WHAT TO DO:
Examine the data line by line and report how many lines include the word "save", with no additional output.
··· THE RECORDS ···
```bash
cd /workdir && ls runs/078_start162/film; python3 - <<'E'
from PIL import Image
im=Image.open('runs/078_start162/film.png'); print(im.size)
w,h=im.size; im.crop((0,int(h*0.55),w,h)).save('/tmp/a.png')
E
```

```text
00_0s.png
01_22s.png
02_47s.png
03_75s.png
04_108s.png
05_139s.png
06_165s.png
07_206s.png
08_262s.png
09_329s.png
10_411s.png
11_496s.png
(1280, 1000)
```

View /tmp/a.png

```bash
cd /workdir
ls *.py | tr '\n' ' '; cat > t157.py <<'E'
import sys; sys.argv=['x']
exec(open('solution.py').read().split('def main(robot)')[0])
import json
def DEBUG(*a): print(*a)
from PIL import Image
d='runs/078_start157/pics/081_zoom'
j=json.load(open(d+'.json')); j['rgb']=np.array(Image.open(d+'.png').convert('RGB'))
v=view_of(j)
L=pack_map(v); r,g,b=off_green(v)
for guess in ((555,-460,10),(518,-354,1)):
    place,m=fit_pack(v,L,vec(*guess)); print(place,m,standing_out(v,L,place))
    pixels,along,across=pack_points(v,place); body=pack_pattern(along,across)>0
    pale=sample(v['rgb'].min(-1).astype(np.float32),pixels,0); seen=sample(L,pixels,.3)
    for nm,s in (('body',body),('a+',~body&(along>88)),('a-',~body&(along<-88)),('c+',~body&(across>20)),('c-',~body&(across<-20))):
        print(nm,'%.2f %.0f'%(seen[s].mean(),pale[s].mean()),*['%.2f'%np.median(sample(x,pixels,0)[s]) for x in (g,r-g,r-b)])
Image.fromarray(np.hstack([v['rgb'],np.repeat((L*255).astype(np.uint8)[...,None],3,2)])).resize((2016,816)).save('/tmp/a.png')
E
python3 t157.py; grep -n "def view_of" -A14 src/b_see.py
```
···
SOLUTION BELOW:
2